Mobiliser tous les talents pour une croissance inclusive
La France a également réaffirmé son engagement en faveur d’une mobilisation pleine et entière de tous les talents. Cela passe par des politiques renforcées en faveur de l’insertion des jeunes, de l’accès à l’emploi des personnes en situation de handicap, de l’égalité entre les femmes et les hommes, ainsi que de l’accompagnement des publics les plus éloignés de l’emploi. Ces enjeux répondent à un double impératif : renforcer la justice sociale et améliorer l’efficacité des marchés du travail.

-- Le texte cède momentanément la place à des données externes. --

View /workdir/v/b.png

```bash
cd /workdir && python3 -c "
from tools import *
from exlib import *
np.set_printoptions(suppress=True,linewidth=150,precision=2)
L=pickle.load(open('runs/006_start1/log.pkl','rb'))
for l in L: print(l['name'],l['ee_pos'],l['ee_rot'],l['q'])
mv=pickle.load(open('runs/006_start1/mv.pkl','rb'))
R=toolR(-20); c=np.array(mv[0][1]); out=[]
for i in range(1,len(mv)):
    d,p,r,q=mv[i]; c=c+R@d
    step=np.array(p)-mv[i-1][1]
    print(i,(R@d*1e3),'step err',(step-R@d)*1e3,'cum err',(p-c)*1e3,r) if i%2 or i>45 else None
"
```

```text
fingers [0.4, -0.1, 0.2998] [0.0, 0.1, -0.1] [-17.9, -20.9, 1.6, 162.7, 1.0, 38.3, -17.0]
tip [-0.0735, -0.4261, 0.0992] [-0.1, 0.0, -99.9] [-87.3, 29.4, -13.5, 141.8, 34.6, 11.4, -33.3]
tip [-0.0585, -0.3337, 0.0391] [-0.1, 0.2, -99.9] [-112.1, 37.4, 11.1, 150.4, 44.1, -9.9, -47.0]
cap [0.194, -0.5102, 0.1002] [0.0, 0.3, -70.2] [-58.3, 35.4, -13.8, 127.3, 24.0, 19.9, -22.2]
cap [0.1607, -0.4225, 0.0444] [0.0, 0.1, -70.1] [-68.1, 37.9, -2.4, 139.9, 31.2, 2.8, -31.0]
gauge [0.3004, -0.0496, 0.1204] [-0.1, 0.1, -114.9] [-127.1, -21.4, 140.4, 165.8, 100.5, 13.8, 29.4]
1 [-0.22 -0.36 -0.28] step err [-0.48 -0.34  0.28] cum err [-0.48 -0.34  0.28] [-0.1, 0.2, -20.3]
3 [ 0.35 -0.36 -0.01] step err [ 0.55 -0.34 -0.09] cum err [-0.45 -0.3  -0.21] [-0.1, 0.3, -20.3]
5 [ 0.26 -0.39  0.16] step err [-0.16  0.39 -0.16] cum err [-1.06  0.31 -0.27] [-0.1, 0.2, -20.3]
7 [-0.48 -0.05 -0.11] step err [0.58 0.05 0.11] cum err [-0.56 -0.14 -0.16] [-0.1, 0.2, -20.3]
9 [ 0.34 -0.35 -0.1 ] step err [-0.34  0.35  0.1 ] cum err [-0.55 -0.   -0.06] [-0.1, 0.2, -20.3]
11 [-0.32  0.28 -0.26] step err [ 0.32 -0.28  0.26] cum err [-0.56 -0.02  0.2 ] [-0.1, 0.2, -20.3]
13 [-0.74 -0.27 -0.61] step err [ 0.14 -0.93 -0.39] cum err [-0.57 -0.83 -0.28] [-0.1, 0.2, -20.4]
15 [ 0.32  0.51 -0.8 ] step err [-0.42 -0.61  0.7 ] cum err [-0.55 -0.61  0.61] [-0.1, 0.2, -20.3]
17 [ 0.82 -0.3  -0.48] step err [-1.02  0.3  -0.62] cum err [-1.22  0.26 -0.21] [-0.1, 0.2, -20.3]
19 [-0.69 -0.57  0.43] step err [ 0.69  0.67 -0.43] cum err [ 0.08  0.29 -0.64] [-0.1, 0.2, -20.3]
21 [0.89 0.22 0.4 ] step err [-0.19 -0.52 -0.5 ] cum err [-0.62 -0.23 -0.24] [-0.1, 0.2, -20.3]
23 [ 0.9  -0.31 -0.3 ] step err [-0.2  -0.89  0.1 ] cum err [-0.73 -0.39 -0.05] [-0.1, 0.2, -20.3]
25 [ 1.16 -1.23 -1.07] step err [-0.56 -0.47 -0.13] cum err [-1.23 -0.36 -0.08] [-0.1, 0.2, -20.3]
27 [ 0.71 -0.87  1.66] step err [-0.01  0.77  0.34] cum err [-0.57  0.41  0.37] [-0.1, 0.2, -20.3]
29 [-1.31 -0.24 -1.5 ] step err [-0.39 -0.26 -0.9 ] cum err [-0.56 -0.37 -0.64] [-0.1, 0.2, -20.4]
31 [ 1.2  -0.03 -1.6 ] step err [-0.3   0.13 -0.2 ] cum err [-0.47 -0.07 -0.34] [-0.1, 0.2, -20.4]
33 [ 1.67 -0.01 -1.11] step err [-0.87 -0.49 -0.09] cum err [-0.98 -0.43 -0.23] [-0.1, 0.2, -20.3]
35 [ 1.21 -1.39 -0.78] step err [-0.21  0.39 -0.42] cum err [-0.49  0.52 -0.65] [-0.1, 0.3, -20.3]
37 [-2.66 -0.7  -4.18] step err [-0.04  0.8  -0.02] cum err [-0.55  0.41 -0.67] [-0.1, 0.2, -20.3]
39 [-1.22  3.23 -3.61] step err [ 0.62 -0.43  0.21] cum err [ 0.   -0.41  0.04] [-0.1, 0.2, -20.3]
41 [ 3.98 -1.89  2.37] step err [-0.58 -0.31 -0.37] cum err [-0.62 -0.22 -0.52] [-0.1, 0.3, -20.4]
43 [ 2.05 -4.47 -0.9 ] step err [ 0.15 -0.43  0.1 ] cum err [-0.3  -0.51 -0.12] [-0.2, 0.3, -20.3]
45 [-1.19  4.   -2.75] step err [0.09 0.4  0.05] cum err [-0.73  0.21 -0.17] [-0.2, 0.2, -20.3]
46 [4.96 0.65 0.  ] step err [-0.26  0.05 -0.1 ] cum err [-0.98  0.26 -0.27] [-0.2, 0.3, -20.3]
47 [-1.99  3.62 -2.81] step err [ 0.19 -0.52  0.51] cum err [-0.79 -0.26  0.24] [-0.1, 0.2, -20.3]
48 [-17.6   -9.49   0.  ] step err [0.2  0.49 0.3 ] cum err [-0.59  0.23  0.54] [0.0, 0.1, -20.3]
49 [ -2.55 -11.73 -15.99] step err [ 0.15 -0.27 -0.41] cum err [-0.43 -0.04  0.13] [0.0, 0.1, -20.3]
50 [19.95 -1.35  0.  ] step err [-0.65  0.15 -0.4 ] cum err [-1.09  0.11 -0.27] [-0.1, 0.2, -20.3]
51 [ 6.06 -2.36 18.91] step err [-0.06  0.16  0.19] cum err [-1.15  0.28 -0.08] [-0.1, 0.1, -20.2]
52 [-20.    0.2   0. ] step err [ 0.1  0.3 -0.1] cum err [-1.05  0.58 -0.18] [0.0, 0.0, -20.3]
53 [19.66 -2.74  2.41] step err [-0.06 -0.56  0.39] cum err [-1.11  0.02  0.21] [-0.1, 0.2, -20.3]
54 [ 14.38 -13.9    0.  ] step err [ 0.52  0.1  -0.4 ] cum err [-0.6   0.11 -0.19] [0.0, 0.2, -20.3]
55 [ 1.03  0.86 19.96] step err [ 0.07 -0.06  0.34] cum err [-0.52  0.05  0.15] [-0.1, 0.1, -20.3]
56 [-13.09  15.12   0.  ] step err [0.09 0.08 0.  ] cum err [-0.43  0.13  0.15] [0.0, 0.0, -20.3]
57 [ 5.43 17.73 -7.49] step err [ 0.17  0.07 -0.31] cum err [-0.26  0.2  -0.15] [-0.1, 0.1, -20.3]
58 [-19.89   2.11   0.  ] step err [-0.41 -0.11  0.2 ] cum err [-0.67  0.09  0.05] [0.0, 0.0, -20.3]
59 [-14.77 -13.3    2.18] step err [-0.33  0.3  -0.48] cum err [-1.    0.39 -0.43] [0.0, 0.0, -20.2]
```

« Aucun talent ne doit être laissé de côté : c’est à la fois une exigence sociale et une condition de notre prospérité. » Sabrina Roubache
Une action inscrite dans une dynamique européenne et internationale
La France a souligné l’importance d’une coopération renforcée pour relever des défis qui dépassent les cadres nationaux. Dans le cadre de sa Présidence du G7, elle porte notamment la création d’un hub international de formation à l’intelligence artificielle, afin d’accélérer l’adaptation des compétences à cette transformation majeure. Au niveau européen, la France défend une approche stratégique des compétences, en articulation avec la mise en œuvre du Socle européen des droits sociaux et le développement de la future Union des compétences, afin de concilier compétitivité et cohésion.
Par ailleurs, la France s’est impliquée dans les discussions relatives à un agenda mondial pour la formation professionnelle (TVET), initiative visant à renforcer la coopération internationale, la qualité des systèmes de formation et le partage des bonnes pratiques.
Un engagement pour l’avenir
À l’issue du Sommet, la France réaffirme sa conviction que les politiques de compétences constituent un levier structurant pour préparer l’avenir.
Dans un monde en transformation rapide, investir dans les compétences, à tous les âges de la vie, est une condition essentielle d’une croissance durable, inclusive et souveraine.